Voyage à mon bureau, aller et retour/Chapitre IV

La bibliothèque libre.
◄  Chapitre III IV Chapitre V   ►


L’EXACTITUDE

Le chapitre qui précède me porte tout naturellement à vous parler de l'exactitude. S'il est utile de prendre son parapluie de crainte du mauvais temps, il est de principe aussi de ne pas arriver trop tard à son bureau, afin de ne pas manquer la signature de la feuille de présence.

Je plains les gens dénués d'exactitude. Ils ont ordinairement mille excuses toutes trouvées pour prouver qu'ils ne pouvaient pas faire autrement que d'oublier l'heure de leurs devoirs. C'est le temps qui n'a pas permis qu'ils sortissent plus tôt ; c'est une visite inattendue, ou la réception d'une lettre demandant une prompte réponse ; c'est une entorse qu'ils ont gagnée en descendant l'escalier de la maison éloignée où ils demeurent ; l'embarras des voitures dans la rue ; l'encombrement des curieux sur les trottoirs, ou bien enfin leur montre qui s'est endormie dans le gousset. Pourtant ce n'est à aucune de ces causes qu'il faut rattacher la perte d'un temps précieux maladroitement employé. Les mêmes incidents se rencontrent pour tout le monde. Il s'agit, en homme prudent, de savoir éviter les fâcheuses rencontres, et d'avoir toujours le soin de monter sa montre avant de partir pour qu'elle ne s'arrête pas en chemin. L'exactitude doit être le régulateur de notre conduite. Que serait la vie sans l'exactitude ? Le sang ne circule dans nos veines qu'en raison de la contraction régulière du ventricule du cœur, qui laisse échapper par ses valvules la quantité suffisante de sang pour animer la merveilleuse invention de l'Être suprême.

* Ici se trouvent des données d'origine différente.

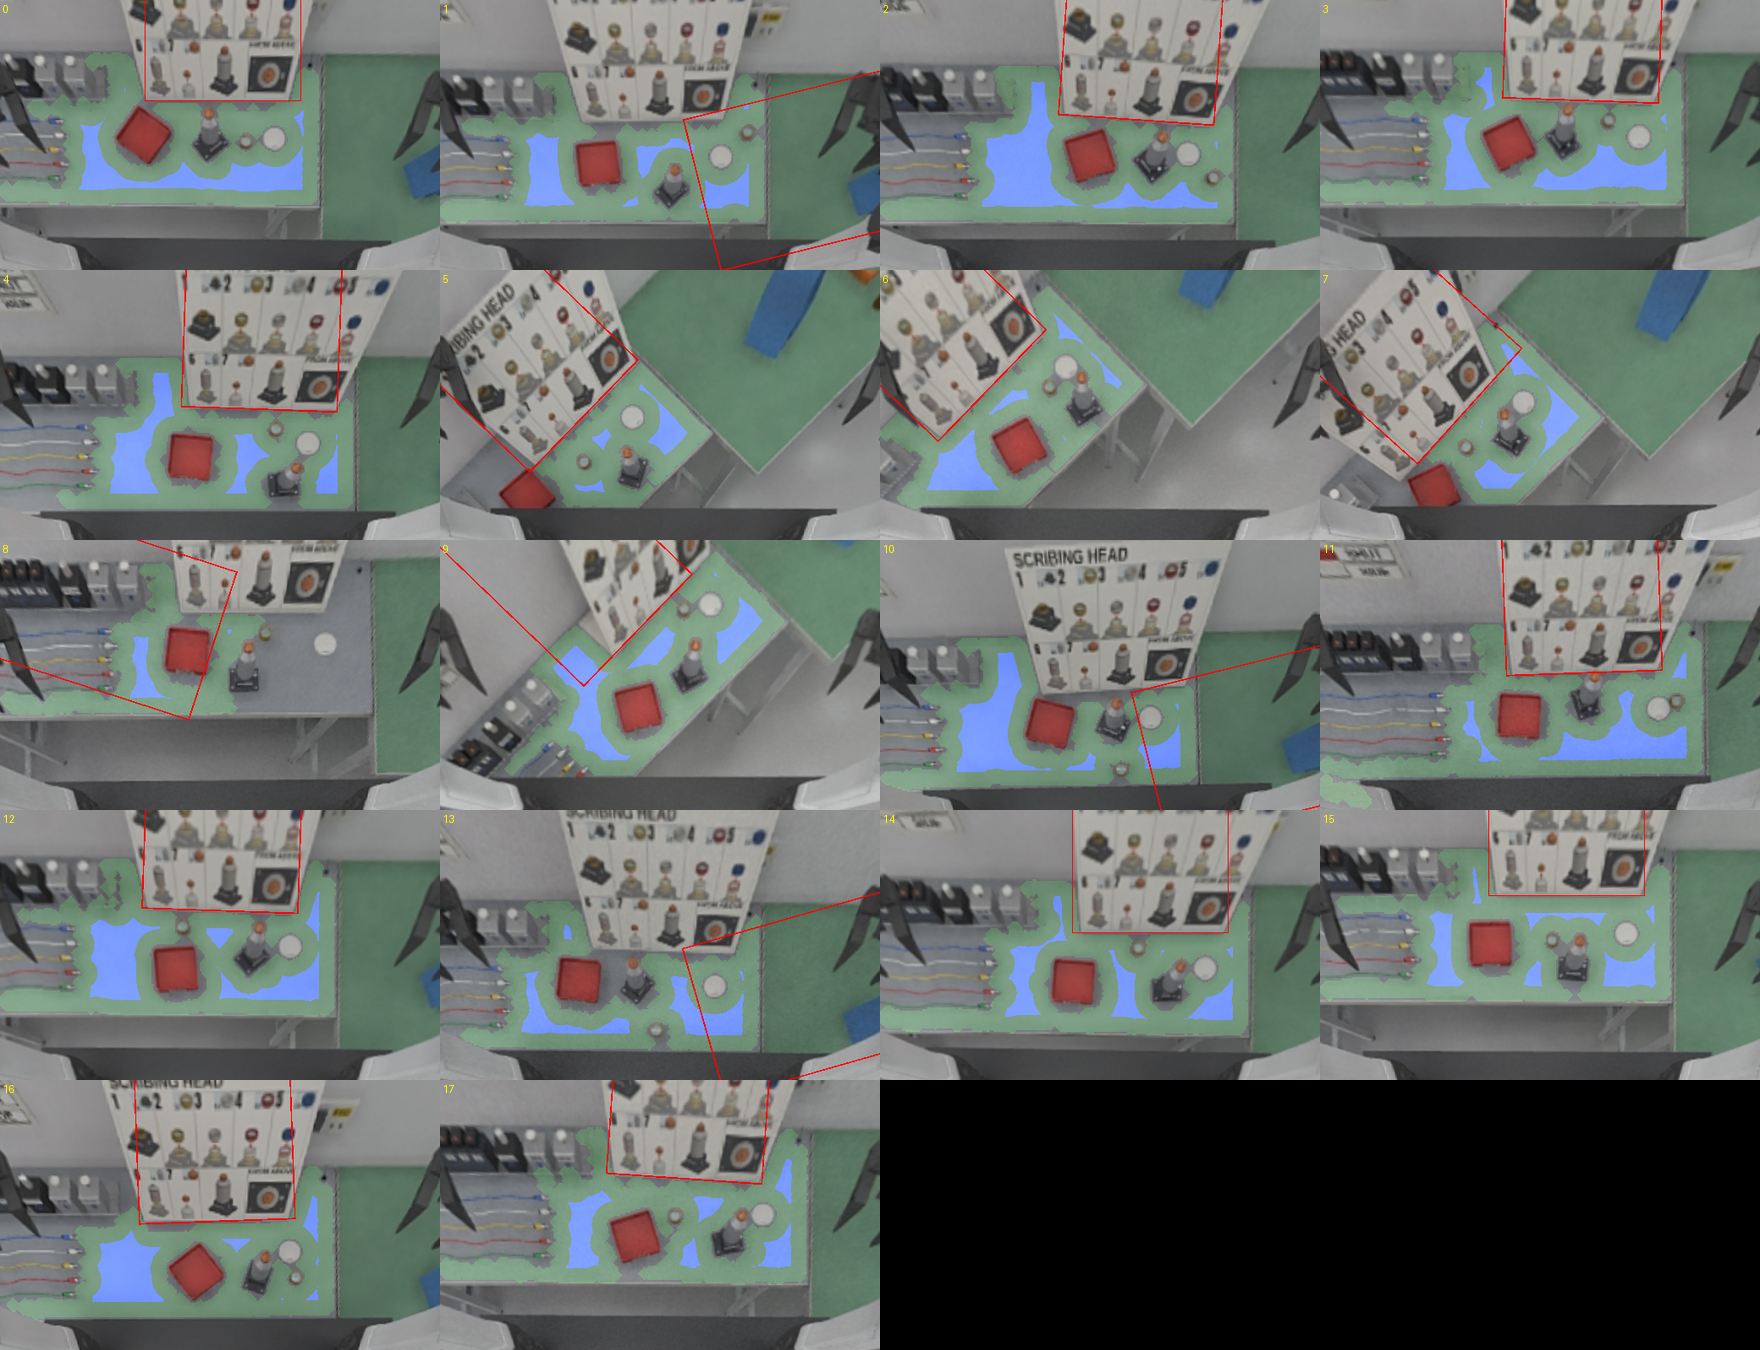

L'Homme n'est qu'une machine. C'est à l'intelligence de l'aider dans les fonctions qu'il doit remplir, en commandant au corps, pour que ce dernier obéisse. S'il est paresseux et se montre trop partisan du lit moelleux où il s'endort, l'intelligence doit lui dire hardiment : « Lève-toi ! Les oiseaux du jardin ou du voisinage ont chanté le lever de l'aurore ; les bois sont frais, et les fleurs parfumées ; jouis du bel aspect de la nature pendant les douze heures que le travail ne réclame pas de ton activité. Que ferais-tu, plongé dans le sommeil une heure de plus qu'à l'ordinaire ? Le mouvement, c'est la vie ; le sommeil, c'est la mort ! »

Que d'affaires en litige et souvent oubliées ! Que de procès perdus pour s'être levé trop tard!... L'exactitude est dans tout, et rien ne s'accomplit régulièrement en dehors de la ferme résolution de s'y soumettre. Si vous êtes sur le point de partir en voyage, ce n'est pas le jour même de votre départ qu'il faut préparer vos bagages, mais bien la veille ou l'avant-veille du jour choisi pour ce voyage. De la sorte, vous ne serez point pris en défaut.

Est-il rien de plus doux au monde que l'exactitude ? C'est elle qui procure à deux cœurs favorisés de l'amour la satisfaction de se rencontrer, à jour dit et à l'heure convenue, au rendez-vous habituel. Si l'un des deux amants arrive après l'autre, il est obligé de s'avouer coupable d'un manque d'exactitude qui l'a privé de serrer plus tôt la main chérie qui l'attendait.

Que de choses on pourrait rappeler sur l'exactitude et sur les afflictions qu'elle peut causer en se dérangeant de ses devoirs! On doit donc conclure que l'exactitude est essentielle à toutes les préoccupations de la vie, et qu'elle procure mille jouissances que les paresseux et les gens insouciants doivent avoir honte de ne pas connaître.

Un souverain de la France disait spirituellement que l'exactitude est la politesse des rois. Je crois qu'elle sera toujours la politique des hommes bien élevés, et je suis d'avis que l'exactitude devrait être celle des employés.